A mutant that exhibits a high level of Venus∷UNC-6 expression in all the cells that express it. (A and B) Cell bodies of ventral neurons. (C and D) Ventral muscle cells. (E and F) P6.p descendants (VPCs) at the eight-cell stage. (A, C, and E) Wild type. (B, D, and F) gh36 mutants. Arrows indicate neuronal cell bodies. Arrowheads indicate muscle cells. Anterior is to the right, lateral view. Bars, 5 μm (A and B); 10 μm (C–F). In the gh36 mutant, the Venus∷UNC-6 level was increased in all of the cells that normally express it. (G) Relative fluorescence intensities of the Venus∷UNC-6 in the neuronal cell bodies of gh36 mutants to wild-type worms. In each case, 20 neuronal cell bodies were examined and the results were averaged. Error bars show the standard error. *P < 0.01 (Student's t-test).

Figure 7.—

AVM axon guidance defects in UNC-6/Netrin-localization mutants. (A) Schematic drawing of the ventral guidance signals for the AVM (Hao et al. 2001). The AVM axon grows ventrally, attracted by ventral UNC-6/Netrin (green) and repelled by dorsal SLT-1/Slit (red). (B–F) The AVM morphology. (B) Wild type. (C) unc-6(ev400). (D) unc-104(1265). (E) unc-18(e234). (F) unc-68 (e540). zdIs5(mec-4∷gfp) was used to visualize the AVM neuron (Clark and Chiu 2003).
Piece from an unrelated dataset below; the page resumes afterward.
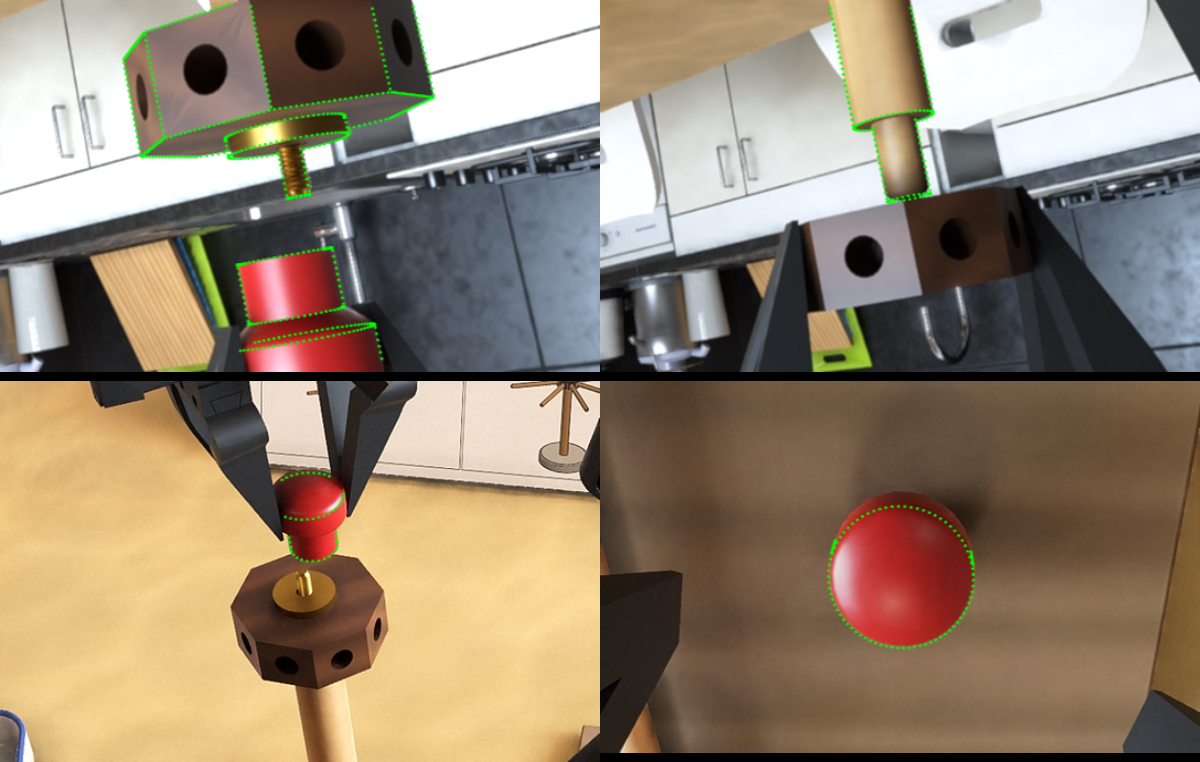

An arrow indicates the AVM cell body. Right lateral view, anterior is to the right. Bar, 10 μm. In the wild-type worm, the AVM neuron extended its axon ventrally and then anteriorly. In the unc-6(ev400), unc-104(1265), unc-18(e234), and unc-68 (e540) mutants shown, the AVM neuron extended anteriorly without navigating ventrally. (G) The AVM axon guidance defects in unc-6(ev400), slt-1(eh15), unc-18(e234), unc-68(e540), and unc-104(e1265) and their double mutants. The genetic distance between unc-6 and unc-18 is too small to make double mutants. n = 200–967. *P < 0.01 (Student's t-test). NS, not significant. unc-104(e1265) did not enhance unc-6(ev400), but it strongly enhanced slt-1(eh15). unc-68(e540) enhanced unc-6(ev400). unc-68(e540) and unc-18(e234) suppressed slt-1(eh15).

Figure 8.—

Models of the UNC-6/Netrin localization. (A) Model for the localization of UNC-6/Netrin in neurons: UNC-104/KIF1A transports UNC-6/Netrin-containing vesicles along the axon. UNC-51 and its binding partner UNC-14 are required for the maturation, selection, or transport of UNC-6/Netrin. (B) Model for the localization of UNC-6/Netrin localization in muscle: UNC-6/Netrin secretion requires an unknown UNC-18/Sec1-mediated signal from neurons. The UNC-6/Netrin secretion also requires an UNC-68/RyR-mediated process, which may involve calcium release through UNC-68/RyR from the ER in neurons and/or muscle cells.